Study of Submicron Particle Size Distributions by Laser Doppler Measurement of Brownian Motion.

Few nonintrusive techniques are available for particle measurement in the submicron size range o.1 micron diameter, yet measurement of these particles is basic to an understanding of important processes in combustion, such as soot formation and oxidation. The objective of the present research is the development and application of a technique for measurement of individual submicron particles in a gas stream. The approach is to measure the inertial relaxation time of individual particles of Brownian motion, by statistical analysis of the time resolved 100 MHz heterodyne signal obtained in an interferometer system resembling a more conventional laser Doppler velocimeter. Progress to date has included the development and refinement of an optical system for conducting the experimental studies.

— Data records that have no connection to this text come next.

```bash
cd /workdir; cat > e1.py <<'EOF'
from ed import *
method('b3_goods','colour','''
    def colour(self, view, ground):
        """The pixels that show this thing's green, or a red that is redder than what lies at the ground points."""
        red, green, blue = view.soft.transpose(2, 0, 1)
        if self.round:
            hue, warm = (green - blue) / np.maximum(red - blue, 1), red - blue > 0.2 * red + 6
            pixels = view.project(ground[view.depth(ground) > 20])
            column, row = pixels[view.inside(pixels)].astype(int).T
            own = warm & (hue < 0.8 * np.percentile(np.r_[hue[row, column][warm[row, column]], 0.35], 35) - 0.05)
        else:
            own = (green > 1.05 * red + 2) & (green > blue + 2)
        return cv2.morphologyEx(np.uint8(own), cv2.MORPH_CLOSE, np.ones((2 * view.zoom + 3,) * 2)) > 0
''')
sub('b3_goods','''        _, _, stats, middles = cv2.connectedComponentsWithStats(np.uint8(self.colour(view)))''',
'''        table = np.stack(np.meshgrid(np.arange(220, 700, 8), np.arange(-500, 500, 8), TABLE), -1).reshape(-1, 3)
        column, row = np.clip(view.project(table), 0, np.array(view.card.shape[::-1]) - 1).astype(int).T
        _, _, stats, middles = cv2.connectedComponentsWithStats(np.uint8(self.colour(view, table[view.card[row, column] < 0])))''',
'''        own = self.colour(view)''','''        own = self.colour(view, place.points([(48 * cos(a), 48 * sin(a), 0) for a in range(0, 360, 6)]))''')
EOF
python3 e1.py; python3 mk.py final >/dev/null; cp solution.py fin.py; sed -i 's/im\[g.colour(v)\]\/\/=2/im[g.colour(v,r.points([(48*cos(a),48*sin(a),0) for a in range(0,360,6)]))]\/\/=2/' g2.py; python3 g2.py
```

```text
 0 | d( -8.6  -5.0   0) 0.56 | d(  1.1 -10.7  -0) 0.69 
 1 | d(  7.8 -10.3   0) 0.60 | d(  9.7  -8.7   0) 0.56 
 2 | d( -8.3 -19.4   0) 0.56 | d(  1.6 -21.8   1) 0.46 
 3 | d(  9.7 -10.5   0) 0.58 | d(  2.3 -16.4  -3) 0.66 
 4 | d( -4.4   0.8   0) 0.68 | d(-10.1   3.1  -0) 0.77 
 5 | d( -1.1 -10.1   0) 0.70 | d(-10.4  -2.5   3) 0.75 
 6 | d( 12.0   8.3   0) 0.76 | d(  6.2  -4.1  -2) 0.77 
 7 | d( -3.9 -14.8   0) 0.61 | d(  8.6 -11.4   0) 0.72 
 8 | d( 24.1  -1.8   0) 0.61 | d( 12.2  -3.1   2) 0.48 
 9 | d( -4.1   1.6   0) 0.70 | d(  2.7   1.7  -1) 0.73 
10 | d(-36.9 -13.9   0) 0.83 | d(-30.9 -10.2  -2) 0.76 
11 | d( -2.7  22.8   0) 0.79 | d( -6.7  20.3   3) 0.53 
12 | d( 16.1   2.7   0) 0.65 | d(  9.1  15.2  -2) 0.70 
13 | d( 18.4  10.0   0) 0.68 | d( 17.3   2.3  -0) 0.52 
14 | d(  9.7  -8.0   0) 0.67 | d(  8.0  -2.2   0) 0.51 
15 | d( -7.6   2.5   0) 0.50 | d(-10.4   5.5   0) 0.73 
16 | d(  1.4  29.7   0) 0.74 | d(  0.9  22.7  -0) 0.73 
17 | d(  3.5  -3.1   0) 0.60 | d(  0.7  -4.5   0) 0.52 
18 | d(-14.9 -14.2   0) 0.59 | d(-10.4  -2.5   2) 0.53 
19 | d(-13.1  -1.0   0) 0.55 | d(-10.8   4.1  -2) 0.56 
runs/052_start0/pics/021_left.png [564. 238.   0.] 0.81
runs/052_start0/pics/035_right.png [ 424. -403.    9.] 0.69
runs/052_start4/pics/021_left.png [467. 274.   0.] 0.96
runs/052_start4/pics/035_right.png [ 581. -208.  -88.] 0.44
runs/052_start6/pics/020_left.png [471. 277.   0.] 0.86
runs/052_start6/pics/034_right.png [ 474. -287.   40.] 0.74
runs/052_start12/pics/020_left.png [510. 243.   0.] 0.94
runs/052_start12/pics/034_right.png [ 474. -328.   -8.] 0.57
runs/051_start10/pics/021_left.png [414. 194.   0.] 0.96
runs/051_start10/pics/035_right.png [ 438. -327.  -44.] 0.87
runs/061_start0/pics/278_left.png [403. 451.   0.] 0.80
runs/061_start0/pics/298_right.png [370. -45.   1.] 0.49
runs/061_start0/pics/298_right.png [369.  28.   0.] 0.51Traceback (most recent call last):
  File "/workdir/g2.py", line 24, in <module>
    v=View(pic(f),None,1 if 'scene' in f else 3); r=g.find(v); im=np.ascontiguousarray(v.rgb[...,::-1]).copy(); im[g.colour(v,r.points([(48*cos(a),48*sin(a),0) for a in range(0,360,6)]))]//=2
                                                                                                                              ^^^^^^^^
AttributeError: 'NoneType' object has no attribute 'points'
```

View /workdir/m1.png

This optical system and experimental method are described in detail in conjunction with preliminary measurement of H20 particles which confirm the laser Doppler velocimeter mode of operation of the apparatus. A theory describing the statistical behavior of the signal from such a measurement signal has been developed. From theory, the probability distribution for the time intervals between the zeros of the Brownian motion velocity may be obtained. This program will later focus on measurements of particles of known size suspended in liquids in order to maximize the signal to noise of the optical measuring system, to refine the data acquisition methods, and to verify the theoretical understandin of the acquired signal. Followign the demonstration of the experimental approach, the technique will be applied to measurements of submicron particles suspended in gas flows.